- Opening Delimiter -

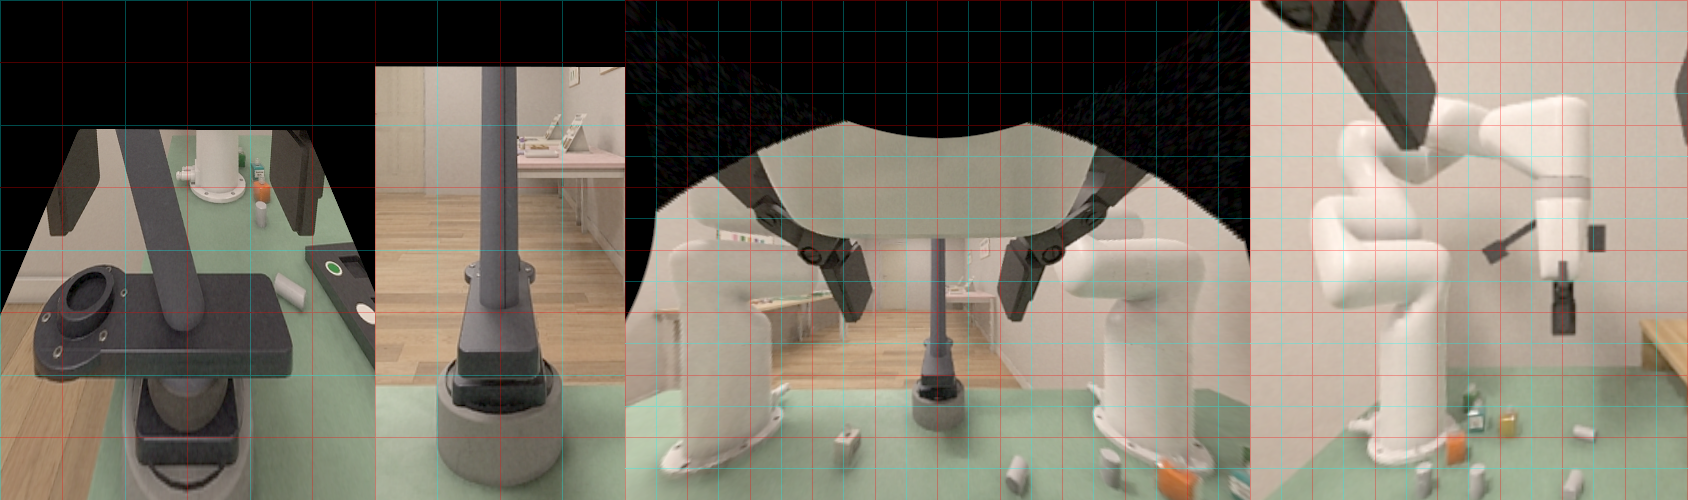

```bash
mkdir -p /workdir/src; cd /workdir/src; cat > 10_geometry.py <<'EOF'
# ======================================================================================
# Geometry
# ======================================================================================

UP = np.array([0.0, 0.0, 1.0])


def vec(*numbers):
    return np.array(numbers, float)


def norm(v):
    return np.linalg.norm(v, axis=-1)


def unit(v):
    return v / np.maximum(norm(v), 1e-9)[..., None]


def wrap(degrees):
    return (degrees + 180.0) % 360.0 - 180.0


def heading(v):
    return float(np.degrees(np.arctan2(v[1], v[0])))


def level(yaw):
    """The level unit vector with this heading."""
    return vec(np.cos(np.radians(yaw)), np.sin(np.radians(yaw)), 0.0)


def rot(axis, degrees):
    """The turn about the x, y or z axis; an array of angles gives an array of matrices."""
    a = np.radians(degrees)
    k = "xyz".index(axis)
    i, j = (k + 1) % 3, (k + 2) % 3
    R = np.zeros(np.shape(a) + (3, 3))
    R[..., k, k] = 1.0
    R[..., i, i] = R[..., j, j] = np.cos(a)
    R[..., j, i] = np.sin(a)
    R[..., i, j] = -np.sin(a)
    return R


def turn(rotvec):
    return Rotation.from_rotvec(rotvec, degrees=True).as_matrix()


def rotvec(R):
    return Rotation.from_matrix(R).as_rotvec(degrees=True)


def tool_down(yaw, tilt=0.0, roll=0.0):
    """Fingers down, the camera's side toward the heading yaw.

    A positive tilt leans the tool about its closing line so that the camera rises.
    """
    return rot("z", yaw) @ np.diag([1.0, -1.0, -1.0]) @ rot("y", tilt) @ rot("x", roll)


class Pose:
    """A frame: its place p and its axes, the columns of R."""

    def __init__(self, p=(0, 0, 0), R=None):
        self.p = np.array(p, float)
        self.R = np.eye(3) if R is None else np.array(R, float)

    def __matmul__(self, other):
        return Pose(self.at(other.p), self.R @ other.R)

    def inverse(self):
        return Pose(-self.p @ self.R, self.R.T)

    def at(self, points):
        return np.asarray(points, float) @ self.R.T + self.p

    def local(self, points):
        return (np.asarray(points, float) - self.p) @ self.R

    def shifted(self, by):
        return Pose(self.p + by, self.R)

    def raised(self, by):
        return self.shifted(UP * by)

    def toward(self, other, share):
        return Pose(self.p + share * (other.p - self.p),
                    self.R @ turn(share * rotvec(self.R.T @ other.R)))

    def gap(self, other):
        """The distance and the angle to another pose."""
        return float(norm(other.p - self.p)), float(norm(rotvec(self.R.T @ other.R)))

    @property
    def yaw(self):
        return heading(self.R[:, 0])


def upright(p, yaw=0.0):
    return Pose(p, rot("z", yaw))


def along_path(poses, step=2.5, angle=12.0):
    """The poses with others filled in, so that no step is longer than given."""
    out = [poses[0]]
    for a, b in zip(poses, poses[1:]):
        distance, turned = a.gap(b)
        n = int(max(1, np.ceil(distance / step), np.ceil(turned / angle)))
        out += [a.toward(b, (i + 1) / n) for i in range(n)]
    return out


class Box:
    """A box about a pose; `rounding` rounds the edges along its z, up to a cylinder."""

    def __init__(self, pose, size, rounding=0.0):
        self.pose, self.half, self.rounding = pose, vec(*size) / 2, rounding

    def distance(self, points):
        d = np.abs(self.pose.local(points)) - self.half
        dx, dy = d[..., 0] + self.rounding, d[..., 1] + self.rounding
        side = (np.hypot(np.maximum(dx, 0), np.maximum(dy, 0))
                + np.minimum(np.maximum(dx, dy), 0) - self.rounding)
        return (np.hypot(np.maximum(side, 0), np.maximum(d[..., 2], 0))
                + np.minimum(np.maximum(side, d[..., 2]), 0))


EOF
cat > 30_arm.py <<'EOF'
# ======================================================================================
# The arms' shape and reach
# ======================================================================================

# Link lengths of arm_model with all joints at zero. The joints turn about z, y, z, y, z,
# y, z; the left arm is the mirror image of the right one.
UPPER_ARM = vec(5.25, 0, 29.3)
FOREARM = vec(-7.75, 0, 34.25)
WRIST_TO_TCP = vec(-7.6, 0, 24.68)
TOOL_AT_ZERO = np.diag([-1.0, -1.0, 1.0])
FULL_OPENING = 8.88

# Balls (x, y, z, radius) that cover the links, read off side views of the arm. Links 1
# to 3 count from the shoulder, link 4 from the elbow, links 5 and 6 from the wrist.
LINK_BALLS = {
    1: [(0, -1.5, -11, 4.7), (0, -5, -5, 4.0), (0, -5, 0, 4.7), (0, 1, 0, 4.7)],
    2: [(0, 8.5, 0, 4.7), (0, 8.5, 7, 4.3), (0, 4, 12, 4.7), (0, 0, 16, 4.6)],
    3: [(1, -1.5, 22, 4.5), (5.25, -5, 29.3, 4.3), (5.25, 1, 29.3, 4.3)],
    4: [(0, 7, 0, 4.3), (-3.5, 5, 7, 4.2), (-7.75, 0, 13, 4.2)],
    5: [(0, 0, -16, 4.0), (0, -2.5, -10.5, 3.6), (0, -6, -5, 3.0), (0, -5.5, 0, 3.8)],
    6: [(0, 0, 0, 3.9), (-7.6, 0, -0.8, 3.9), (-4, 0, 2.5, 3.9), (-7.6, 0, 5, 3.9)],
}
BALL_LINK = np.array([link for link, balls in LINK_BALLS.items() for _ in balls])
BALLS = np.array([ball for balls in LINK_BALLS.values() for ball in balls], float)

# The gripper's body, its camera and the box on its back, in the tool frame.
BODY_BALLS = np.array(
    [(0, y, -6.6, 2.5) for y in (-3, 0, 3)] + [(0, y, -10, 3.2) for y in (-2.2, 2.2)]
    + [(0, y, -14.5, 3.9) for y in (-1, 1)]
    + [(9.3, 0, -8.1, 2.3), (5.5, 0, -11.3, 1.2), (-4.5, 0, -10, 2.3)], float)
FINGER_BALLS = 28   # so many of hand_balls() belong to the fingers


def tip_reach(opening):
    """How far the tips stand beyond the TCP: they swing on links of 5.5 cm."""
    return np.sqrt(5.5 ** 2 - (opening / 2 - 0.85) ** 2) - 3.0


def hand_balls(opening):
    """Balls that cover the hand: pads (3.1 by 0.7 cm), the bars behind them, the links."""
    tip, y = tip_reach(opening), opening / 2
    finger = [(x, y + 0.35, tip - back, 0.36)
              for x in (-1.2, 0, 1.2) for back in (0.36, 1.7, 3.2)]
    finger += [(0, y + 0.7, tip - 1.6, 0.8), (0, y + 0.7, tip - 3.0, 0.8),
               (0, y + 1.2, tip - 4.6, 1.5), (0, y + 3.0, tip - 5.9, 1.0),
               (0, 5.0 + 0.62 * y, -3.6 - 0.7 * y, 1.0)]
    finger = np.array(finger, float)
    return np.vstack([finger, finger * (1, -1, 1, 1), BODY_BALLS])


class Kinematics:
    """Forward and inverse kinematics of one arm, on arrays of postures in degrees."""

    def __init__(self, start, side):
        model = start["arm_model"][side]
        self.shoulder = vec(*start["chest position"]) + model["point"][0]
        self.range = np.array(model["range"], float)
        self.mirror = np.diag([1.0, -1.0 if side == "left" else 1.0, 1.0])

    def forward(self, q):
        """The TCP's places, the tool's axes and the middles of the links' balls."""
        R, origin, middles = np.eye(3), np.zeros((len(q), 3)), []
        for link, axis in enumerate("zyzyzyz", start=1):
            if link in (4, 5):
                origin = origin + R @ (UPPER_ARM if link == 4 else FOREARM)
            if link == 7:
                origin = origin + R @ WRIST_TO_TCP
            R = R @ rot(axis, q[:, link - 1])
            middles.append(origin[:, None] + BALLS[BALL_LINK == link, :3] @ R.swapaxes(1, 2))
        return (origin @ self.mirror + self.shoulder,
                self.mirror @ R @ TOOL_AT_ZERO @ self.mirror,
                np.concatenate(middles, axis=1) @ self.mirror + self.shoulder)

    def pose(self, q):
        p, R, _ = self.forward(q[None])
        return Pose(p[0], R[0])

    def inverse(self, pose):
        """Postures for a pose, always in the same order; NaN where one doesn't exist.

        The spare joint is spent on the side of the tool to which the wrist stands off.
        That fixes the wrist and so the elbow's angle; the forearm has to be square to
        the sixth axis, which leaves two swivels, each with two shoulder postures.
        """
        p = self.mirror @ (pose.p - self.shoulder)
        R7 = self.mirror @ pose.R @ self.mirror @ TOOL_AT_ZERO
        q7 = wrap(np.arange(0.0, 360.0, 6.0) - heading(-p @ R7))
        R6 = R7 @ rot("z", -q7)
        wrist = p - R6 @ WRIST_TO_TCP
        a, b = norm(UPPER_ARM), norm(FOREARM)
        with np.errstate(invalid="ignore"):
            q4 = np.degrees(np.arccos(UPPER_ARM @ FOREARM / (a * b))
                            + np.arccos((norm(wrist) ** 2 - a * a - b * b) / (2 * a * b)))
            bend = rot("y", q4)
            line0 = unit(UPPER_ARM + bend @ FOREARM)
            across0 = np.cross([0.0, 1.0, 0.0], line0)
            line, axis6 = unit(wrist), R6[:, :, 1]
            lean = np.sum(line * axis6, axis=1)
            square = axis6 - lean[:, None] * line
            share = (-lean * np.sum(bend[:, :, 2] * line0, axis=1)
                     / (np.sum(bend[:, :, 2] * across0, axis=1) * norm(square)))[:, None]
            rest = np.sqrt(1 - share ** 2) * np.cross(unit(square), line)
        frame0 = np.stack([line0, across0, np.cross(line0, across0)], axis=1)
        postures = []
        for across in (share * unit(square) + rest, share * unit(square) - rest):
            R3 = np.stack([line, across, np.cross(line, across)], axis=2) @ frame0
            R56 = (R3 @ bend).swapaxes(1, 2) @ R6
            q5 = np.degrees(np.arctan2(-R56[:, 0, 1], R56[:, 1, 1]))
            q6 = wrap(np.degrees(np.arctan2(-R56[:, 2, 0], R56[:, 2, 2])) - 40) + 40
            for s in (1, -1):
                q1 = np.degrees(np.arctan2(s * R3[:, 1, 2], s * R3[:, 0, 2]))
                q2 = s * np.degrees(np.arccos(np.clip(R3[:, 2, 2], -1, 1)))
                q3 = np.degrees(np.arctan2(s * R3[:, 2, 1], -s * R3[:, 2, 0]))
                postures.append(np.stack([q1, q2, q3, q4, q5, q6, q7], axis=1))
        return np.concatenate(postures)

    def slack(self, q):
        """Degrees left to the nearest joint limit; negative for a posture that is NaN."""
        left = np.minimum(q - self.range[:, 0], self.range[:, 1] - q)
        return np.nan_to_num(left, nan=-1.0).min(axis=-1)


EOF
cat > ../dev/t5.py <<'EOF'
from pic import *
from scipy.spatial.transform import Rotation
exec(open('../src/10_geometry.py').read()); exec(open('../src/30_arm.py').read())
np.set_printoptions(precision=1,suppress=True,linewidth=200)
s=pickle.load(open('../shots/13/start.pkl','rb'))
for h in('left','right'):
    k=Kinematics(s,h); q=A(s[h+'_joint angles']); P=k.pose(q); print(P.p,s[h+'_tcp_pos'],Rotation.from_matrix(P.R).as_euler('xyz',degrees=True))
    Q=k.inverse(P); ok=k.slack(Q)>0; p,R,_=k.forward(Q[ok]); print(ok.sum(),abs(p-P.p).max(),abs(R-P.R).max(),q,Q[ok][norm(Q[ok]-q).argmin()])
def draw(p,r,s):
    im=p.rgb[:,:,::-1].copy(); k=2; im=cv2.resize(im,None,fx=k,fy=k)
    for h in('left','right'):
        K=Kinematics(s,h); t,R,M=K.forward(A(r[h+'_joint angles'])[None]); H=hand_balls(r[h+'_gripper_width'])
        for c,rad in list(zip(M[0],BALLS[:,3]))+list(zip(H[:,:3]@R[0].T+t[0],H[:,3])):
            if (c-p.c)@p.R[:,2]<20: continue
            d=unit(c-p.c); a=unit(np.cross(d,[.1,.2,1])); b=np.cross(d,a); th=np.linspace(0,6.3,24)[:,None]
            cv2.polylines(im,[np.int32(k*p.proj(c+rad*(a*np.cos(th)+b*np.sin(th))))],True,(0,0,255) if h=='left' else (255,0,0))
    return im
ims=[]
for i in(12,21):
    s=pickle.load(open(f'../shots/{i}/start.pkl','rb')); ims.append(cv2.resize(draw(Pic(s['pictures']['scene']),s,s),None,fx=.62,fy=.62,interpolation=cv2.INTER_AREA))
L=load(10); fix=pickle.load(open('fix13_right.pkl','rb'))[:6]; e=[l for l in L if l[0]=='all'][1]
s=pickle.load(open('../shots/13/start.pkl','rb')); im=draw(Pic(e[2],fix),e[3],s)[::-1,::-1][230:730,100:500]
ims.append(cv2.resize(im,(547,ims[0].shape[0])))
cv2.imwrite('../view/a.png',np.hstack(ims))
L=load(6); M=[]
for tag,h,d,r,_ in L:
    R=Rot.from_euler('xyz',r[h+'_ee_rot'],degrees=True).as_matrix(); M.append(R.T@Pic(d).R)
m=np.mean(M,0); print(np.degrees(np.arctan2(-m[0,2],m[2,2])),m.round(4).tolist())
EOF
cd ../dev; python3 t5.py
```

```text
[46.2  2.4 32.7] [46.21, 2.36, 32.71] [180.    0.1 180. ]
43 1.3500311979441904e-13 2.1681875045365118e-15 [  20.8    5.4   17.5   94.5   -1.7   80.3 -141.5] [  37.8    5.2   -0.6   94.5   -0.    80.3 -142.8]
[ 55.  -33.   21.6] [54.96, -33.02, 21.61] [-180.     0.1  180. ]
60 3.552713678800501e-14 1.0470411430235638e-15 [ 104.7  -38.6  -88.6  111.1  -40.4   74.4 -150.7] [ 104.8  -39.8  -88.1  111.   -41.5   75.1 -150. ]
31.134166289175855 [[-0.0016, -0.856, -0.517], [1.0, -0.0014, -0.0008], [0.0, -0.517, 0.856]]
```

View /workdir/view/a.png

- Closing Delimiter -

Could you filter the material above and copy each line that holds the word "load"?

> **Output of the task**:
s=pickle.load(open('../shots/13/start.pkl','rb'))
    s=pickle.load(open(f'../shots/{i}/start.pkl','rb')); ims.append(cv2.resize(draw(Pic(s['pictures']['scene']),s,s),None,fx=.62,fy=.62,interpolation=cv2.INTER_AREA))
L=load(10); fix=pickle.load(open('fix13_right.pkl','rb'))[:6]; e=[l for l in L if l[0]=='all'][1]
s=pickle.load(open('../shots/13/start.pkl','rb')); im=draw(Pic(e[2],fix),e[3],s)[::-1,::-1][230:730,100:500]
L=load(6); M=[]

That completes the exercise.